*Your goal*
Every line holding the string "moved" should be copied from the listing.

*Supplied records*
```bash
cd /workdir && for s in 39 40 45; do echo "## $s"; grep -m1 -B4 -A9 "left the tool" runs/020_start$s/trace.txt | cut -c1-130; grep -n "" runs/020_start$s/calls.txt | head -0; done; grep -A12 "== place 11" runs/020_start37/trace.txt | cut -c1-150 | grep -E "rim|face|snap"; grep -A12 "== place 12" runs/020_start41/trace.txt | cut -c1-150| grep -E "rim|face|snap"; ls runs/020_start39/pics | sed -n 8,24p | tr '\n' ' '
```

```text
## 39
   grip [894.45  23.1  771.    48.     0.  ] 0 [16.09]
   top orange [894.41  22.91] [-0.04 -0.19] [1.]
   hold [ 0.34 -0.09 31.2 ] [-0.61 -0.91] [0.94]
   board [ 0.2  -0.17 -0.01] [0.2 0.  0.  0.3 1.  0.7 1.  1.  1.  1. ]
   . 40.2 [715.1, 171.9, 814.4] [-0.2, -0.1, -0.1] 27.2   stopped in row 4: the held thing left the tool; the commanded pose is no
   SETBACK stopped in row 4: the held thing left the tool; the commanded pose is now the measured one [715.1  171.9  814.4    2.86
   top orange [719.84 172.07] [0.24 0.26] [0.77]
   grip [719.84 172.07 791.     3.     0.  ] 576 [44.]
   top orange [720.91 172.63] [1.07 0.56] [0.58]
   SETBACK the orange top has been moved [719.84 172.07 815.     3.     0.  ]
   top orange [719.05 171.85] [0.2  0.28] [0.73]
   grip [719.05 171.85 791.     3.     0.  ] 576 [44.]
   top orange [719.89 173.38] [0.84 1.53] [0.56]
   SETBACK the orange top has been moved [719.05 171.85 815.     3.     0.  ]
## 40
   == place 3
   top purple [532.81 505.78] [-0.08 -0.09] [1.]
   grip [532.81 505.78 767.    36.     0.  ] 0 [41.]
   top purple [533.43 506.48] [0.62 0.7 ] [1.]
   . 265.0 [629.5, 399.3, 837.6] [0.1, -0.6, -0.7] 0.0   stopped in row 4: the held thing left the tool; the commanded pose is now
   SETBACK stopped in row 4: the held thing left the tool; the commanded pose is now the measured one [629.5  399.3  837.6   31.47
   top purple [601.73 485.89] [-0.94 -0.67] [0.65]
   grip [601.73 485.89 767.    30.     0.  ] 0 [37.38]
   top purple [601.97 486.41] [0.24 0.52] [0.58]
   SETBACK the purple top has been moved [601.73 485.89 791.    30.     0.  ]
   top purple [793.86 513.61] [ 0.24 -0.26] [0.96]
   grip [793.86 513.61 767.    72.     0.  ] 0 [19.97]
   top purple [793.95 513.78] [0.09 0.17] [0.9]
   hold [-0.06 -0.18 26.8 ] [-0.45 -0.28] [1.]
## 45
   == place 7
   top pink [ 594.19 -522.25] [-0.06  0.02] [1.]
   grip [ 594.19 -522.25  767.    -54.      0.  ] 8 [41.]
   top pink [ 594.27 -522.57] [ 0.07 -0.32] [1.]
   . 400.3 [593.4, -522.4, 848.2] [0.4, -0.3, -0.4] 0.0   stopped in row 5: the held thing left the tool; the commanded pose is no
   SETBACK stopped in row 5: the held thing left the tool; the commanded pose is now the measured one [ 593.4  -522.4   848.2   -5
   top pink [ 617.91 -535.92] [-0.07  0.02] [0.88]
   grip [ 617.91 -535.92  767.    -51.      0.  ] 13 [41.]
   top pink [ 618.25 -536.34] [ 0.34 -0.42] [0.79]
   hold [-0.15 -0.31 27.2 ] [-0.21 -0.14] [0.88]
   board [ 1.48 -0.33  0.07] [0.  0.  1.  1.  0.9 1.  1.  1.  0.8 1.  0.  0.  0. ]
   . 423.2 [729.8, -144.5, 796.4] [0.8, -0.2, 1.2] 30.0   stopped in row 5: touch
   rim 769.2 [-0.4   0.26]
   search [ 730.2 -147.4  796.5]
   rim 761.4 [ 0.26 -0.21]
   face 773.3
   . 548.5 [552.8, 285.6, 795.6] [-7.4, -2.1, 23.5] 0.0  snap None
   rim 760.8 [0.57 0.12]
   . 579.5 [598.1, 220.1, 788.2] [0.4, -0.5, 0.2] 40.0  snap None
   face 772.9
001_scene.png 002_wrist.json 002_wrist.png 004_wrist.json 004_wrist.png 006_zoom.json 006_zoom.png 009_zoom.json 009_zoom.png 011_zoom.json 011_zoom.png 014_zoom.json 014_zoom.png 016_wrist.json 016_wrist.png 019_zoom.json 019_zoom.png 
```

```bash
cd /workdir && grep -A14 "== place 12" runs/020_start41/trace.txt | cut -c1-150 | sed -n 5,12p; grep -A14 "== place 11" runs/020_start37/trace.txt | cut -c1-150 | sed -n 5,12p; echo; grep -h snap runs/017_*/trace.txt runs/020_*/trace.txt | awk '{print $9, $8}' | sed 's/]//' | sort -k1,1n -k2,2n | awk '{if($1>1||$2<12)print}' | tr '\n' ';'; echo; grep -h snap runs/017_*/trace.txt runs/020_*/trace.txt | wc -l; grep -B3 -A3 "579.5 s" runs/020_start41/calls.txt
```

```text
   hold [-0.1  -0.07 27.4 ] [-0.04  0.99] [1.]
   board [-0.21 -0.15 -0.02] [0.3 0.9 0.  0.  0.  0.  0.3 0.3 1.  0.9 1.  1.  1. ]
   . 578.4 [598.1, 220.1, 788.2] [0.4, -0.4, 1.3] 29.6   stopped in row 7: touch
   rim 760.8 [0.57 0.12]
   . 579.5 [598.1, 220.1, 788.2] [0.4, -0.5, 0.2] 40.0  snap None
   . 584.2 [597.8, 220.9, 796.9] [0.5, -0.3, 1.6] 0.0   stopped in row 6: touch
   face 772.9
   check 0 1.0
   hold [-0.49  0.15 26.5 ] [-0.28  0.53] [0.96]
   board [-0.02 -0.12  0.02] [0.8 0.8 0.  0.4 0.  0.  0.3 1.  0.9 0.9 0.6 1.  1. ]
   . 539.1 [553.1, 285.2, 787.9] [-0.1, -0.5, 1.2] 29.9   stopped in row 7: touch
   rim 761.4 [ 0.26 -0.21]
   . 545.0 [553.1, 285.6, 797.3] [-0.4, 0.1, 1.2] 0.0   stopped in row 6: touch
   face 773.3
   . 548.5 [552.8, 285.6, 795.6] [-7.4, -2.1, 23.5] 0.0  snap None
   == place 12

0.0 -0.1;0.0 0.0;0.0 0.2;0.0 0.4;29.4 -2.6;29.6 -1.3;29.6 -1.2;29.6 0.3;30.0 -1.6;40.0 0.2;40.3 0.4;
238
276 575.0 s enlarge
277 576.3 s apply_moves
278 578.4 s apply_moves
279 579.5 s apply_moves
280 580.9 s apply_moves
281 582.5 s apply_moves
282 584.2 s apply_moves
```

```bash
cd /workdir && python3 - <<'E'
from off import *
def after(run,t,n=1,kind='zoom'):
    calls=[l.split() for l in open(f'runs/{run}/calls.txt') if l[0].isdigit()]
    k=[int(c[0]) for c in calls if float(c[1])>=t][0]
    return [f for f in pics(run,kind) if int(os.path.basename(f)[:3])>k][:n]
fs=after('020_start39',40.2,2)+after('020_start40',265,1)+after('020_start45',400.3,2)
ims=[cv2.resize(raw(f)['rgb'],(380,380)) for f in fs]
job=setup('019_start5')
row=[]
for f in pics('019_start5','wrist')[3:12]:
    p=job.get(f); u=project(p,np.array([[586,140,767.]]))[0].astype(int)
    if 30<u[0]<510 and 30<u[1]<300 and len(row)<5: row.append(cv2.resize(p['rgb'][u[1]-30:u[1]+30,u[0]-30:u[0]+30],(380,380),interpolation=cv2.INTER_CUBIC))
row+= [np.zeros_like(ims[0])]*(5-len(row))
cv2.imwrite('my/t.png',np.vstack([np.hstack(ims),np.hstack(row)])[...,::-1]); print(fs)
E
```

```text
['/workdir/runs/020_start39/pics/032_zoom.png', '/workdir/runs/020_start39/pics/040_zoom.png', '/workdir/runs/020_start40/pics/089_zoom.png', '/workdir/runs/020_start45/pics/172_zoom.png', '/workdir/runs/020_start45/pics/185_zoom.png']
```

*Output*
   SETBACK the orange top has been moved [719.84 172.07 815.     3.     0.  ]
   SETBACK the orange top has been moved [719.05 171.85 815.     3.     0.  ]
   SETBACK the purple top has been moved [601.73 485.89 791.    30.     0.  ]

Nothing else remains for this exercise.